Would you (and others) change your vote if the Core Team went with !! Never over !! String?

3 Likes

Sorry, something I forgot to mention in my previous review:

Rather than being implemented with fatalError(), I believe !! should be implemented with preconditionFailure(). This would make it match the behavior of !, which cheats for speed in -Ounchecked but traps and prints a message in -O. That means it won't print the message in -Ounchecked, but if you're using that mode, you should be prepared to get exactly what you asked for whether you like it or not.

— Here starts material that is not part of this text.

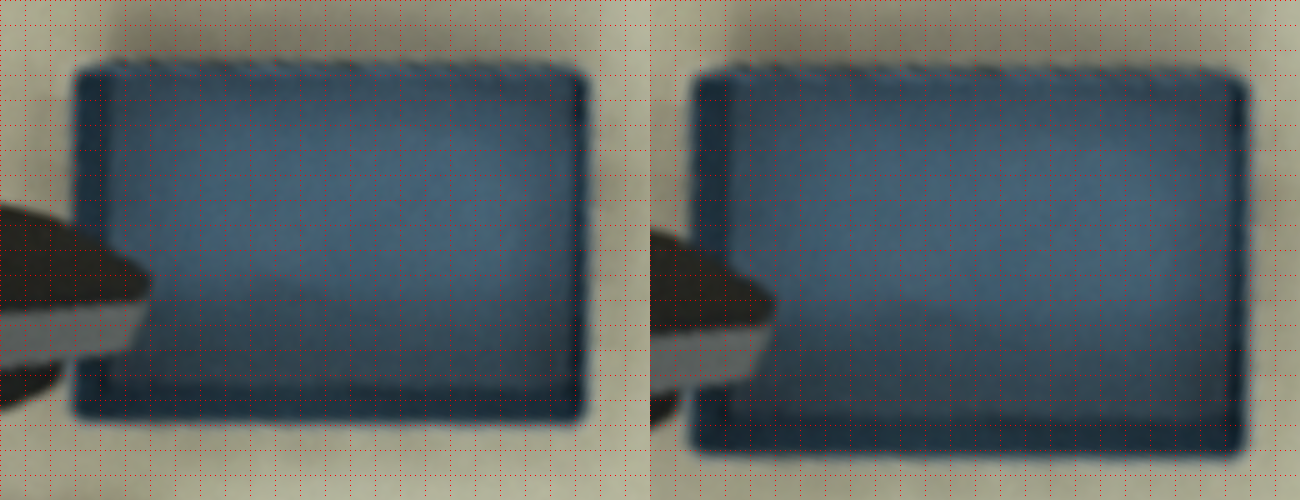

(I consider this to be correcting a minor mistake in the proposal, not proposing an alternative. I still support the expr !! "message" syntax over the alternative with an explicit call on the right side, and one reason I prefer it is because !! preconditionFailure("...") is longer and less obvious than !! fatalError("...") even though it's probably what you should be doing.

Also, another reason is that !! Never means you have to learn what the various functions which can go on the right side do and when you should use each one. That's bad for language learners, for much the same reason public static void main(String[] args) is bad for learners.)